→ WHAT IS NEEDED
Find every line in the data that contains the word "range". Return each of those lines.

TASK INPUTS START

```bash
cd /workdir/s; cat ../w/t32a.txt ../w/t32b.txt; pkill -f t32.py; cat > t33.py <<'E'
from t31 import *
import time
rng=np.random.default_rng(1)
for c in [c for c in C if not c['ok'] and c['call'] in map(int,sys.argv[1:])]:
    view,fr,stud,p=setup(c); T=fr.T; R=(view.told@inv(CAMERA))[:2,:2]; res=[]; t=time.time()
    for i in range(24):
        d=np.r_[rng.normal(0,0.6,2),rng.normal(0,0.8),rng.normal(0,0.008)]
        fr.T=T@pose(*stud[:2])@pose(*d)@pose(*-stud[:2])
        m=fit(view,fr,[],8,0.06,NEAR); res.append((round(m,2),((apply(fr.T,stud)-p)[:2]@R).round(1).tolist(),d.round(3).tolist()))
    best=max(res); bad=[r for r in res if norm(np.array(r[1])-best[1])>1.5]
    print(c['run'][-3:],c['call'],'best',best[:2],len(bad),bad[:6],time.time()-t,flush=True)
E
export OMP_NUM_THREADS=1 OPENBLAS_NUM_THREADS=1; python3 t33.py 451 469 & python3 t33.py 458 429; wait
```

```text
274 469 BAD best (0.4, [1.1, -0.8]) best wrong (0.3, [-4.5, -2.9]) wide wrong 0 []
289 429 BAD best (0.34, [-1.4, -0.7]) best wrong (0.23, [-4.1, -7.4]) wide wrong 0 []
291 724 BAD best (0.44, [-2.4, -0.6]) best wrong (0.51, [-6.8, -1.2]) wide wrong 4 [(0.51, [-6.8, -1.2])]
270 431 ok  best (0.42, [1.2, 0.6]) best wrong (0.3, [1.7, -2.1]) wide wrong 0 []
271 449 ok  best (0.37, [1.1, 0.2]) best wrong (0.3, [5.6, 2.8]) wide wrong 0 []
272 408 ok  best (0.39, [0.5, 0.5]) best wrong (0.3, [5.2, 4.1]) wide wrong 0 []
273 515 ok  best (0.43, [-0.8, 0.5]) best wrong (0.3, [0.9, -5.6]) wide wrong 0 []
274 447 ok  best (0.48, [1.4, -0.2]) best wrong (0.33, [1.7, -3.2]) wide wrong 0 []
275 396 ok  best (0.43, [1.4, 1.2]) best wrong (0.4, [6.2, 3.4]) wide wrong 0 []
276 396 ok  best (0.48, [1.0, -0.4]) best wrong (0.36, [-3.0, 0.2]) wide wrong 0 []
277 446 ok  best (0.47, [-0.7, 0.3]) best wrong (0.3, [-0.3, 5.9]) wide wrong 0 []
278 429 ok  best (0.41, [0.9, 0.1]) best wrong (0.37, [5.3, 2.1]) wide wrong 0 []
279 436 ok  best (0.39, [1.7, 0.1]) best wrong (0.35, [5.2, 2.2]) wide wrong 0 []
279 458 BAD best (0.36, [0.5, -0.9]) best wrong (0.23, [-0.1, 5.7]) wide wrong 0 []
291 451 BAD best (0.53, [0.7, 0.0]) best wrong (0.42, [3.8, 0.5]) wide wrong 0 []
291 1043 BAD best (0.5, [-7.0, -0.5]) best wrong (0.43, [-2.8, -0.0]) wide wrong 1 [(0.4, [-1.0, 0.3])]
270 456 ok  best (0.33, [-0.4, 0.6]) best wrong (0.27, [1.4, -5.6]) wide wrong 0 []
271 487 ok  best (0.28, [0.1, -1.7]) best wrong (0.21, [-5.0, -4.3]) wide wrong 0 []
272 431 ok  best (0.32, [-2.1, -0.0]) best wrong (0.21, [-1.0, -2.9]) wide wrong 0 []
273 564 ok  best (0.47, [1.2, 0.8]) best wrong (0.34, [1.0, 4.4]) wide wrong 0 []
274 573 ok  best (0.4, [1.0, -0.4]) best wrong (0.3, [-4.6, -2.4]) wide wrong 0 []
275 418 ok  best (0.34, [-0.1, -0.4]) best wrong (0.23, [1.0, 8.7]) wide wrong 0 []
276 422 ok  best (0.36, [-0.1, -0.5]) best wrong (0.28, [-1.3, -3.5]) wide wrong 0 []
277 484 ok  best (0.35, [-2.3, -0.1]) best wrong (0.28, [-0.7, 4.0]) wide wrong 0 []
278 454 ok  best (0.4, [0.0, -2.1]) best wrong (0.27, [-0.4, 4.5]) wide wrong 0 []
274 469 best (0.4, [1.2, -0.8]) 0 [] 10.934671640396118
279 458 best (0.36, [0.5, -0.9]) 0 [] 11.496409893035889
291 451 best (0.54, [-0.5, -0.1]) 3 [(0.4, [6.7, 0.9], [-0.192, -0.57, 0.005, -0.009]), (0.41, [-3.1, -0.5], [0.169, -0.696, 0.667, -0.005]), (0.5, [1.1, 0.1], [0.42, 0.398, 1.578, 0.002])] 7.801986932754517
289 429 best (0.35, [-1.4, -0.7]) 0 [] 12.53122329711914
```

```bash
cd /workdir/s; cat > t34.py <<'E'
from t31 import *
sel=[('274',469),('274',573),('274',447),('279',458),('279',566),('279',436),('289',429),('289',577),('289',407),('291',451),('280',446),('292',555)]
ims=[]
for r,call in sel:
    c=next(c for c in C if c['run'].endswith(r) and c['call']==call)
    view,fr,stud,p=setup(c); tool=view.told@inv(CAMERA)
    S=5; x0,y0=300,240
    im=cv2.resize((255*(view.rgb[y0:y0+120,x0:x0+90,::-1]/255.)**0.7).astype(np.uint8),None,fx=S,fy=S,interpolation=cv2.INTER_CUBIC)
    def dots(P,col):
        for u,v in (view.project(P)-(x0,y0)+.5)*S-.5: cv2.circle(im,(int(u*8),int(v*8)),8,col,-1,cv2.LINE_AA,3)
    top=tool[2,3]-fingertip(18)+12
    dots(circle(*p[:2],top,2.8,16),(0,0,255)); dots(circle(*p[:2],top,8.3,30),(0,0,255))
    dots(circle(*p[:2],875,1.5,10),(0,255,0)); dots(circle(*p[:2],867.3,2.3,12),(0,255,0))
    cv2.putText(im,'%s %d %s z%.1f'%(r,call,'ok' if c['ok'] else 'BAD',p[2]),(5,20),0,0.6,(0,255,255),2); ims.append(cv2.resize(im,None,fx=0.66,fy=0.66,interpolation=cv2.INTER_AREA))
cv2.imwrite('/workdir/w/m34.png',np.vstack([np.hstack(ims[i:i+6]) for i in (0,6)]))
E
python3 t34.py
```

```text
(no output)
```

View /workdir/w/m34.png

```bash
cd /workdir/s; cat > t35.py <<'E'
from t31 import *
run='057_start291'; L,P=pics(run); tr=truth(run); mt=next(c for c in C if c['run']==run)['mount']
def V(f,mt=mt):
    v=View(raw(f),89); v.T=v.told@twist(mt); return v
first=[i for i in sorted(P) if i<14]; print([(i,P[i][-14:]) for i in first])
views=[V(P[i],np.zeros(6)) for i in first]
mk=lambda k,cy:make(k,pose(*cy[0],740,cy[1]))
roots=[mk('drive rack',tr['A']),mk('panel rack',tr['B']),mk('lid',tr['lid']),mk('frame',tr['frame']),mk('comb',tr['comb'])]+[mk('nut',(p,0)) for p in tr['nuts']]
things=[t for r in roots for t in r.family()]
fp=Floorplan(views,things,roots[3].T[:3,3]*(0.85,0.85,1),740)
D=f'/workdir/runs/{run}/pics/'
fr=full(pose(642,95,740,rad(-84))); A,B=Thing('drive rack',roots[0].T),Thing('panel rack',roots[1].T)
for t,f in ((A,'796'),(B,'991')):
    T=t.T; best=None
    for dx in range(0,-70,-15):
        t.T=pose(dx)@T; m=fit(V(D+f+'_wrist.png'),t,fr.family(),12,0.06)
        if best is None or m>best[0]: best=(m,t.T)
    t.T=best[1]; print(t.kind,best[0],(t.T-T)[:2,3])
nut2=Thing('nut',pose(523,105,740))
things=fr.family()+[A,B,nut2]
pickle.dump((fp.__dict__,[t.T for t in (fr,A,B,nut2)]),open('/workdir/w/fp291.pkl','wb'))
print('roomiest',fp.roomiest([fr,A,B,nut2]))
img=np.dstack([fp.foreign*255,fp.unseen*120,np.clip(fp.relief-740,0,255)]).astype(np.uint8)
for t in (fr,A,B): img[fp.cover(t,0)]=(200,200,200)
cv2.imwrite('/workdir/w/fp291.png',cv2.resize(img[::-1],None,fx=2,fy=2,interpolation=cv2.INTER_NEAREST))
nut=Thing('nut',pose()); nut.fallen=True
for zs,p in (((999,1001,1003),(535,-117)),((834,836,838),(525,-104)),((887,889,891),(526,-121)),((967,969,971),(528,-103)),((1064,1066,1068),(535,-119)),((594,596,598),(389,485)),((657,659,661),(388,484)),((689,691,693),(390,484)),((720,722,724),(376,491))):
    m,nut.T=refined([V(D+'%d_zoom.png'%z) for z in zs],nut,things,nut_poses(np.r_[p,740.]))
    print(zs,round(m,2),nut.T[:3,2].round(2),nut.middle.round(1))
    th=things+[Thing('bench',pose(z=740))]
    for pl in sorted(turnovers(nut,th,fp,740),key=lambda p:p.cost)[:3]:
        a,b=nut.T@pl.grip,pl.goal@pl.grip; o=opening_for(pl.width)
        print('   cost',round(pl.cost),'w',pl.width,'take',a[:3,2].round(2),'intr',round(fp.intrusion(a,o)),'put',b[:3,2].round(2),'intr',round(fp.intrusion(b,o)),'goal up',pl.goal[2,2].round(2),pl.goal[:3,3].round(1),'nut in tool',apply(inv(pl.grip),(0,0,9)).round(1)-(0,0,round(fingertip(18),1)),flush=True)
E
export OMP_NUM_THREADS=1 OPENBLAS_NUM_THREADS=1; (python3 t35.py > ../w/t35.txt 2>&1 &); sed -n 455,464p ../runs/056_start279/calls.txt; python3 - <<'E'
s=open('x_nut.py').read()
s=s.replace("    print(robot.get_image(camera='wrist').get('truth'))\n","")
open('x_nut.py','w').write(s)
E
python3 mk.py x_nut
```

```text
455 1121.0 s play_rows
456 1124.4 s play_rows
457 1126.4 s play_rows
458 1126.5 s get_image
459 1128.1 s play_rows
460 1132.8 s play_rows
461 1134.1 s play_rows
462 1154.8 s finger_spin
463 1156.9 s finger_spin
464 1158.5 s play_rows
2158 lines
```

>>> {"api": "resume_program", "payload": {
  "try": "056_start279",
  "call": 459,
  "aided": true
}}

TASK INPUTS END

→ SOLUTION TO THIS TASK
    for i in range(24):
    for dx in range(0,-70,-15):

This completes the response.